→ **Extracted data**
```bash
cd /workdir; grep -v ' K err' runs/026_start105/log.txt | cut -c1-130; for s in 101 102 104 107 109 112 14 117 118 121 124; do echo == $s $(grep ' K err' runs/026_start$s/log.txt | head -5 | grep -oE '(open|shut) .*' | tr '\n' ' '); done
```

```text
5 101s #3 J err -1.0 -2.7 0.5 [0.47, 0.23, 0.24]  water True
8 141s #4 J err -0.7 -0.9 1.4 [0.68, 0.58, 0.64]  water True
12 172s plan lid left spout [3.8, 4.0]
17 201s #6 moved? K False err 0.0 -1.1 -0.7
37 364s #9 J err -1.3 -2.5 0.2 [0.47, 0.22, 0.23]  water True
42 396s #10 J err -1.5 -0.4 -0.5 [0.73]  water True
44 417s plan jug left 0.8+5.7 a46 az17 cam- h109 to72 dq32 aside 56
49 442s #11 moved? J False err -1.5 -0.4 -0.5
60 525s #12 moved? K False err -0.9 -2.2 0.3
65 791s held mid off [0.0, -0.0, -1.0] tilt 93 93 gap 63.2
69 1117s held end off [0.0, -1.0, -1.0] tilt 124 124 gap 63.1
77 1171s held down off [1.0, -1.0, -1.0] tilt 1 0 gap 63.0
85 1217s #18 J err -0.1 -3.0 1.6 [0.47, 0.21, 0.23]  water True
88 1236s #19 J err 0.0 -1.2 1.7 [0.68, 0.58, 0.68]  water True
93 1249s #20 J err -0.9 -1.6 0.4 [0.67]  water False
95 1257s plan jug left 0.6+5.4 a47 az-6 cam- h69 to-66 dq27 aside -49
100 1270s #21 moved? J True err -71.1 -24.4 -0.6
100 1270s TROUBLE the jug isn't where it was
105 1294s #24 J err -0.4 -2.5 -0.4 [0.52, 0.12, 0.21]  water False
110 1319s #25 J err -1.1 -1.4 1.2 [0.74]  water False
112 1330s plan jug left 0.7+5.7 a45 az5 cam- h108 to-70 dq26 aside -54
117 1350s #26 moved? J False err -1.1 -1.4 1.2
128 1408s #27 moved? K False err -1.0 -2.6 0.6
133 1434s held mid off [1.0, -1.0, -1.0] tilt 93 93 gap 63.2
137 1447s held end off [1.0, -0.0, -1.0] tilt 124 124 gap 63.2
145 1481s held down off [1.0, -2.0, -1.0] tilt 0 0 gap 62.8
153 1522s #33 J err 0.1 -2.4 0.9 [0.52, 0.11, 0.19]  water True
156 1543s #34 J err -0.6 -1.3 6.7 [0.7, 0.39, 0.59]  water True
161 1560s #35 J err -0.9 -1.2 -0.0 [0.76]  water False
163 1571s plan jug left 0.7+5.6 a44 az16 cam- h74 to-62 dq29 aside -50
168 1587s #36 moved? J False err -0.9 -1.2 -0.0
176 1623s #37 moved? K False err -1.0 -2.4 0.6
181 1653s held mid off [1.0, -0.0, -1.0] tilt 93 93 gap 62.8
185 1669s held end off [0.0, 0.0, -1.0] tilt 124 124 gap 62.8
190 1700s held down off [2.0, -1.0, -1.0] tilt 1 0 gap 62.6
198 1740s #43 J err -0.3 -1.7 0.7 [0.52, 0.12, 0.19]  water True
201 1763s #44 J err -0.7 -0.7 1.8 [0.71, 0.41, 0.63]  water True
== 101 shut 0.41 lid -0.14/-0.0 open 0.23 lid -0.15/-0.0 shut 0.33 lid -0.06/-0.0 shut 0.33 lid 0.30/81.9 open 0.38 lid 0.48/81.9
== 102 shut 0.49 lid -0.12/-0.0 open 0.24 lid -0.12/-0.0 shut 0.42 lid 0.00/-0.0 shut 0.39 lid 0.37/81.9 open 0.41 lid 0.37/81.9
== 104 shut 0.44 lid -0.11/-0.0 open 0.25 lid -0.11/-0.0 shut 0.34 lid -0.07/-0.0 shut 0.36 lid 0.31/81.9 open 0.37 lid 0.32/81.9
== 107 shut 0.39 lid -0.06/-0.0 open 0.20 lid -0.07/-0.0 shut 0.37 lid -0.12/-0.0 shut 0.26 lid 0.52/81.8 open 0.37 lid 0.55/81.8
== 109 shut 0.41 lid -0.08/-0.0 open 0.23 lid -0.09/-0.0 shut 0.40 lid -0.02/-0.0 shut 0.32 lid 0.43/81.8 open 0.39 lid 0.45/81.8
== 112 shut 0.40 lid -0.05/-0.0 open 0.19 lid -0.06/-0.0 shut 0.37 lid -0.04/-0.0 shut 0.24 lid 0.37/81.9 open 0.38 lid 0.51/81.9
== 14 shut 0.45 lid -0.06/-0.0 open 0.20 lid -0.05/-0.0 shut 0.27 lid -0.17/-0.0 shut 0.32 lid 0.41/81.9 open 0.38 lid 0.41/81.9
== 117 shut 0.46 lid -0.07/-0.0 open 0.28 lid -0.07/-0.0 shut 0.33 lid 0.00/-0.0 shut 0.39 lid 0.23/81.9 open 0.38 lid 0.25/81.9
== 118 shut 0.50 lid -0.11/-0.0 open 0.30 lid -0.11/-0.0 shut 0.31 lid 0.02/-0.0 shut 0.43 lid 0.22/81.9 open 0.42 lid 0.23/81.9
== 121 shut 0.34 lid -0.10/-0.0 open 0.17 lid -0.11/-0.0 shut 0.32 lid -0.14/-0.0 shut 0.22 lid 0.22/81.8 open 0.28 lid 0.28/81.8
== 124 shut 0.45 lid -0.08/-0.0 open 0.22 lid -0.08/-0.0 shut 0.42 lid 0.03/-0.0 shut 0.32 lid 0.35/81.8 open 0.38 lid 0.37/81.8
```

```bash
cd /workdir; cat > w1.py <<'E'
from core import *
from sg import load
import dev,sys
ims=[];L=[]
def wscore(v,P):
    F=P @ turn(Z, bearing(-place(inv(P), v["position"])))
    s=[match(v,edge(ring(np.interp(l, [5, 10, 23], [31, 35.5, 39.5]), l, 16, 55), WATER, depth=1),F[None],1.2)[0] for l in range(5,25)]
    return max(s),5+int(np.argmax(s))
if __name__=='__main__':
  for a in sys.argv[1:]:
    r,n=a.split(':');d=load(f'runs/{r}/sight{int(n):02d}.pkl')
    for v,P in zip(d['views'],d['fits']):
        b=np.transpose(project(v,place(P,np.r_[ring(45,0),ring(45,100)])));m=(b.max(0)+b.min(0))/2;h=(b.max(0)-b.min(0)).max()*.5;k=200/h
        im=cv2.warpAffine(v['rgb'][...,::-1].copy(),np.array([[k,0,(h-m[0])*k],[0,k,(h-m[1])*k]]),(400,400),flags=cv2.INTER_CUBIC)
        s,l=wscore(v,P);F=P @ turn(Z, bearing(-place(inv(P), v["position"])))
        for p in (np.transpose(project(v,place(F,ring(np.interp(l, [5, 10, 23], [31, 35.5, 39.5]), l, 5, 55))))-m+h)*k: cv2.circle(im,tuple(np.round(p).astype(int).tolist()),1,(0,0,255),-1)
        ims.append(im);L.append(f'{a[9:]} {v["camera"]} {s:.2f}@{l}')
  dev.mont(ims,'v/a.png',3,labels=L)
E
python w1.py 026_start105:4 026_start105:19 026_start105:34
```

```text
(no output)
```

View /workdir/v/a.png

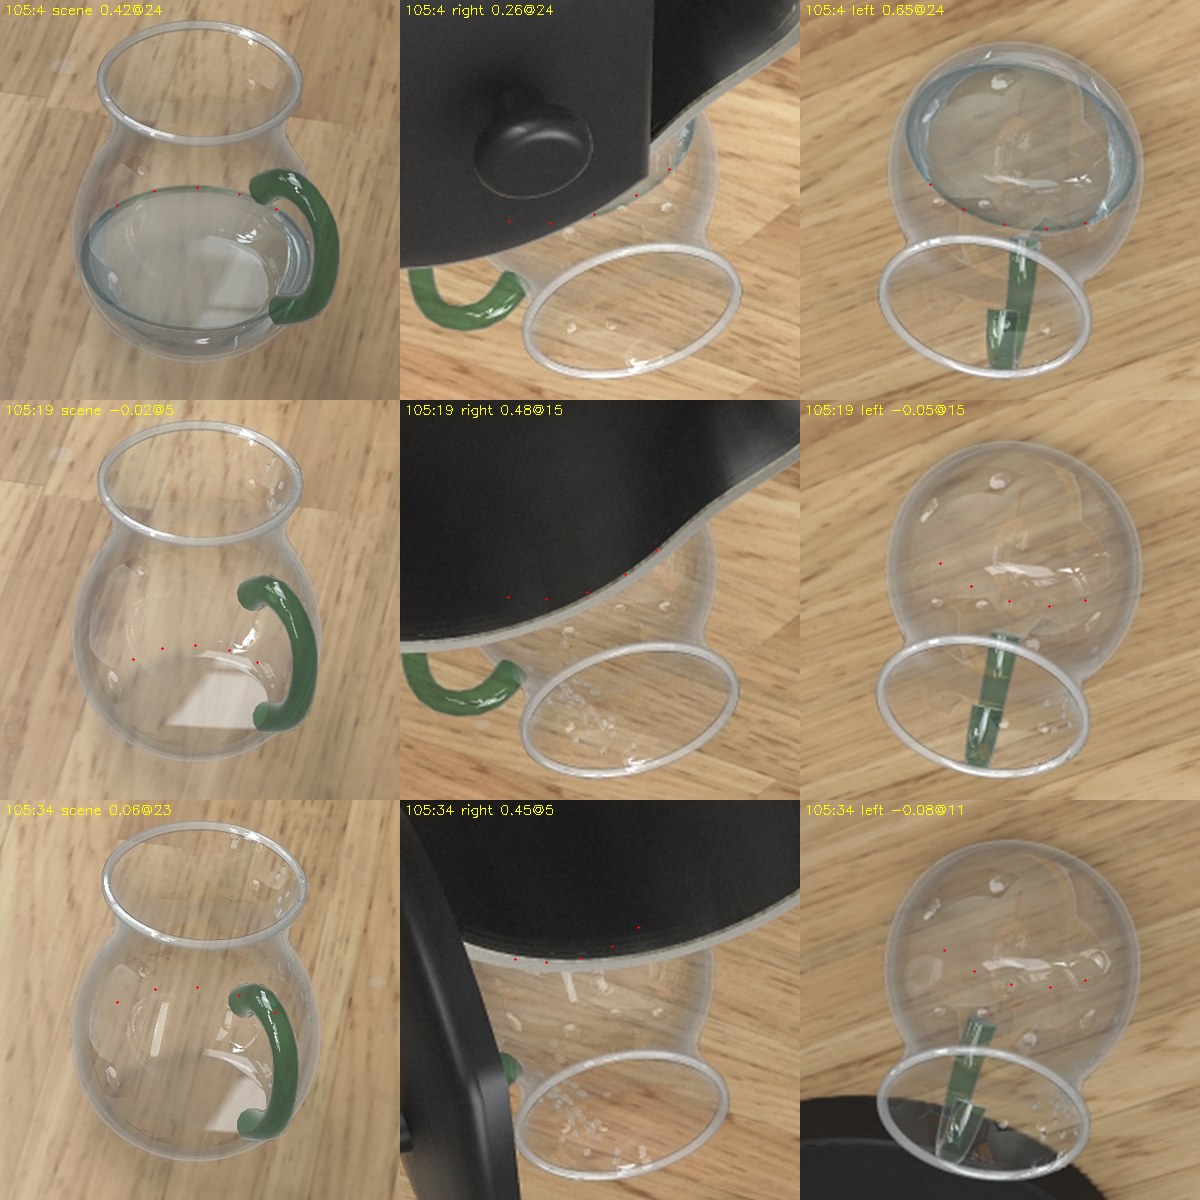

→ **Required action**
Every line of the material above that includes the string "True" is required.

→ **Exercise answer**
5 101s #3 J err -1.0 -2.7 0.5 [0.47, 0.23, 0.24]  water True
8 141s #4 J err -0.7 -0.9 1.4 [0.68, 0.58, 0.64]  water True
37 364s #9 J err -1.3 -2.5 0.2 [0.47, 0.22, 0.23]  water True
42 396s #10 J err -1.5 -0.4 -0.5 [0.73]  water True
85 1217s #18 J err -0.1 -3.0 1.6 [0.47, 0.21, 0.23]  water True
88 1236s #19 J err 0.0 -1.2 1.7 [0.68, 0.58, 0.68]  water True
100 1270s #21 moved? J True err -71.1 -24.4 -0.6
153 1522s #33 J err 0.1 -2.4 0.9 [0.52, 0.11, 0.19]  water True
156 1543s #34 J err -0.6 -1.3 6.7 [0.7, 0.39, 0.59]  water True
198 1740s #43 J err -0.3 -1.7 0.7 [0.52, 0.12, 0.19]  water True
201 1763s #44 J err -0.7 -0.7 1.8 [0.71, 0.41, 0.63]  water True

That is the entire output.